Resulta paradójico que justamente el carácter vibrante del Proceso, se haya perdido a partir del momento en que se obtuvo aquello por lo que tanto se había esforzado, en forma de mayoría parlamentaria para la independencia. Como dice el proverbio oriental, «vigila con lo que deseas, pues corres el riesgo de que te sea concedido». Hay un poco la sensación de, «¿y ahora qué?», mientras los discursos de la mayoría son cada vez más vacilantes y contradictorios. Una cosa es hablar de manera encendida y pomposa de hacer «leyes de desconexión» y un poco más difícil es concretarlo con normativas administrativas que vayan más allá de los habituales brindis al sol. Una cosa es hablar de la «internacionalización de la cuestión catalana» y bastante diferente tener y obtener interlocutores exteriores que te reciban y se interesen por lo que te gustaría plantear. Justamente, la profunda fractura y confusión política en la que vive Europa, con varias crisis internas entre las que la de los refugiados y la eclosión de discursos insolidarios no son menores, no ayuda mucho que el tema catalán y los contenciosos intraestatales en general puedan ser abordadas. Mientras tanto, las contradicciones internas del independentismo afloran -quien les iba a decir a la gente de ERC que terminarían aprobando subvencionar las escuelas segregadas del Opus- y que la falta de liquidez requiere de ponerse de acuerdo con el gobierno central más que emitir «bonos patrióticos».
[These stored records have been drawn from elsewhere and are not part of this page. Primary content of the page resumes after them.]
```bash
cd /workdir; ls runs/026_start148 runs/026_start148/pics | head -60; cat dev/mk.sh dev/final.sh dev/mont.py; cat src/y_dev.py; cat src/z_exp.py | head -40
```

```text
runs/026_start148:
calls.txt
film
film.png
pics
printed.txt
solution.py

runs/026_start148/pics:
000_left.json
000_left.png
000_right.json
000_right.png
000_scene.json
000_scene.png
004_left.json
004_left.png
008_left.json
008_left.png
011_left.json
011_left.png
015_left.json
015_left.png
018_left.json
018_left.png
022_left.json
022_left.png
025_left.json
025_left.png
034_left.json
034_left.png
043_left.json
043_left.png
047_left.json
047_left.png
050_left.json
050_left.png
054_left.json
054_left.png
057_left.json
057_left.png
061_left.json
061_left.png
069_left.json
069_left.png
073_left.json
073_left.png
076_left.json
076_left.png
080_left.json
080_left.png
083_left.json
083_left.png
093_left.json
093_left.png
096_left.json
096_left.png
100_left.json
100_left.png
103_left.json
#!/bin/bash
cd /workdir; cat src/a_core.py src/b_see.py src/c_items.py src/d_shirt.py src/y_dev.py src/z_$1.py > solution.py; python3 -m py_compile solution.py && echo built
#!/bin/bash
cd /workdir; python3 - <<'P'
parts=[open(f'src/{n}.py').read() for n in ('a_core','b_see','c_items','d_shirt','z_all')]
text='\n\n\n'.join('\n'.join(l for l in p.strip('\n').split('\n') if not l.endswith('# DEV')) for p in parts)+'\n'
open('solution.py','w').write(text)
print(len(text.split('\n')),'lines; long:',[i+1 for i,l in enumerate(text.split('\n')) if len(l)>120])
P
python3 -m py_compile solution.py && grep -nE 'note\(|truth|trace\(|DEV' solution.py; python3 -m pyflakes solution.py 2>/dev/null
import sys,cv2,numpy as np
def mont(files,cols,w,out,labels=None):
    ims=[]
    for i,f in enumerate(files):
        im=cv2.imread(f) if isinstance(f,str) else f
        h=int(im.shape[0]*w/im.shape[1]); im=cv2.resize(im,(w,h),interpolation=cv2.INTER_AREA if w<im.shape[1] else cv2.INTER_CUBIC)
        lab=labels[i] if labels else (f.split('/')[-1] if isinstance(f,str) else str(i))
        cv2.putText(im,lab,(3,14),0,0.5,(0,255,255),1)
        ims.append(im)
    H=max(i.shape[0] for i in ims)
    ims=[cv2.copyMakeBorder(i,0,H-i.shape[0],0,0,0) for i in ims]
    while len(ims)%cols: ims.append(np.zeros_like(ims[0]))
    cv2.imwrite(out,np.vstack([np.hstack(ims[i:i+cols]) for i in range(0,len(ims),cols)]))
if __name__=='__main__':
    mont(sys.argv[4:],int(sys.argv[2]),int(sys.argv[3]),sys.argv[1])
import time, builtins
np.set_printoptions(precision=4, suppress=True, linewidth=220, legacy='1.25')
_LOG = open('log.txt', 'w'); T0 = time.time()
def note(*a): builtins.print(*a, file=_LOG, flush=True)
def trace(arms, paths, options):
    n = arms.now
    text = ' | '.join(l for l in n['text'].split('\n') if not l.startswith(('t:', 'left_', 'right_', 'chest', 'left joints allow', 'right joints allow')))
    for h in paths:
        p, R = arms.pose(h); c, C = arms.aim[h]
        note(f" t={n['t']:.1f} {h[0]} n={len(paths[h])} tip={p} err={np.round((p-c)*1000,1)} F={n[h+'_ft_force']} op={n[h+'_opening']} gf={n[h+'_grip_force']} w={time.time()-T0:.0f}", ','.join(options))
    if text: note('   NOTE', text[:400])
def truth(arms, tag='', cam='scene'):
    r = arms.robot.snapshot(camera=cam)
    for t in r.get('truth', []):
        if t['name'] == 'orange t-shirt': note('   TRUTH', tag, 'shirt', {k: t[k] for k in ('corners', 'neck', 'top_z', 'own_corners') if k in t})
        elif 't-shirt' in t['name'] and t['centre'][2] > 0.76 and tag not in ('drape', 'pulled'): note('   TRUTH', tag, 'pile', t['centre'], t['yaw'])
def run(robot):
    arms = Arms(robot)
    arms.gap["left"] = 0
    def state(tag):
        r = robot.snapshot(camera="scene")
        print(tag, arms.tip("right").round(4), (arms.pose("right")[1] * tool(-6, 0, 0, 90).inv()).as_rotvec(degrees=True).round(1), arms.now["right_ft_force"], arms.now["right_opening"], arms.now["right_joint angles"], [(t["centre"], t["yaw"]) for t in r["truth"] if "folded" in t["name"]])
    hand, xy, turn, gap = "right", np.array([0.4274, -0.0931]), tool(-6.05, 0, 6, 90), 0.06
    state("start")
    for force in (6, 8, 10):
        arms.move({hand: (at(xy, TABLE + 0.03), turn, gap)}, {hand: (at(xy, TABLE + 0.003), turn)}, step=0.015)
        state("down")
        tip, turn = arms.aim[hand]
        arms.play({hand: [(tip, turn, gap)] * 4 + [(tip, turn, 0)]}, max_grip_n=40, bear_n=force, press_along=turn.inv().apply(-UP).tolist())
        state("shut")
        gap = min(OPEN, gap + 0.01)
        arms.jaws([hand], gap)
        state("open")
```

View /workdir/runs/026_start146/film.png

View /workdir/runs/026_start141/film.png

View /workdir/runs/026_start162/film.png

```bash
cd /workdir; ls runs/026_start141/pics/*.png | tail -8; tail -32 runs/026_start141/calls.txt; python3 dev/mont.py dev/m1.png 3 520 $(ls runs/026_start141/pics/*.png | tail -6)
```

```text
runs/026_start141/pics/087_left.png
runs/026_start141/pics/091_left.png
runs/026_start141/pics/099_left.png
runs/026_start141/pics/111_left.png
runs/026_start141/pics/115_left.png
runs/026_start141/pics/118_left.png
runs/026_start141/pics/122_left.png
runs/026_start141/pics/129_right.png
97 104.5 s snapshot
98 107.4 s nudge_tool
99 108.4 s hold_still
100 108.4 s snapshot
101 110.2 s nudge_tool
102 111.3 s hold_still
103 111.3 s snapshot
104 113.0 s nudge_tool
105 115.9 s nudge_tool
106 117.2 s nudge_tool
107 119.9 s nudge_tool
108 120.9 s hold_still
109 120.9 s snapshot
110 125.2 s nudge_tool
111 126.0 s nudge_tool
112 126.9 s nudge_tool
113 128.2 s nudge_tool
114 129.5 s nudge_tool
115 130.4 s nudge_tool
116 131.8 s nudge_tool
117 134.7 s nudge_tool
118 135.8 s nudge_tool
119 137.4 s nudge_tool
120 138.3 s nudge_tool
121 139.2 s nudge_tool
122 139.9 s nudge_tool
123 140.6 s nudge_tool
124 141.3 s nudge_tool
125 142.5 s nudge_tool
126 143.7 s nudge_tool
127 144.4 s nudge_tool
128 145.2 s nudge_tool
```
El Proceso ha mantenido la antorcha encendida estos años con fuertes dosis de épica, lo que parece ahora haber menguado. Harían falta más «onces de septiembre» a lo largo del año para tener la ciudadanía concienciada y activada. Justamente las entidades agitadoras de la sociedad civil parecen haber perdido empuje y ser poco movilizadoras, una vez muchos de sus dirigentes se han recolocado en la política institucional. Los discursos de ahora, no rehúyen volver a situarse en «pantallas» que se decía estaban superados. Se vuelve a hablar de referéndum acordado o que no se puede ser prisionero del estricto calendario de 18 meses (ya han pasado 3) para hacer realidad la independencia. No se puede negar, sin embargo, que el independentismo utiliza lenguajes muy diversos, polisémicos y que tiene un relato diferenciado para cada estado de ánimo. Habrá seguro nuevas subidas de tono y nuevas empujes recalentadores. Difícilmente se evitará, sin embargo, una sensación cada vez más generalizada entre la ciudadanía, de que alguien les ha engañado. Que se les han prometido cosas que no se podrían cumplir.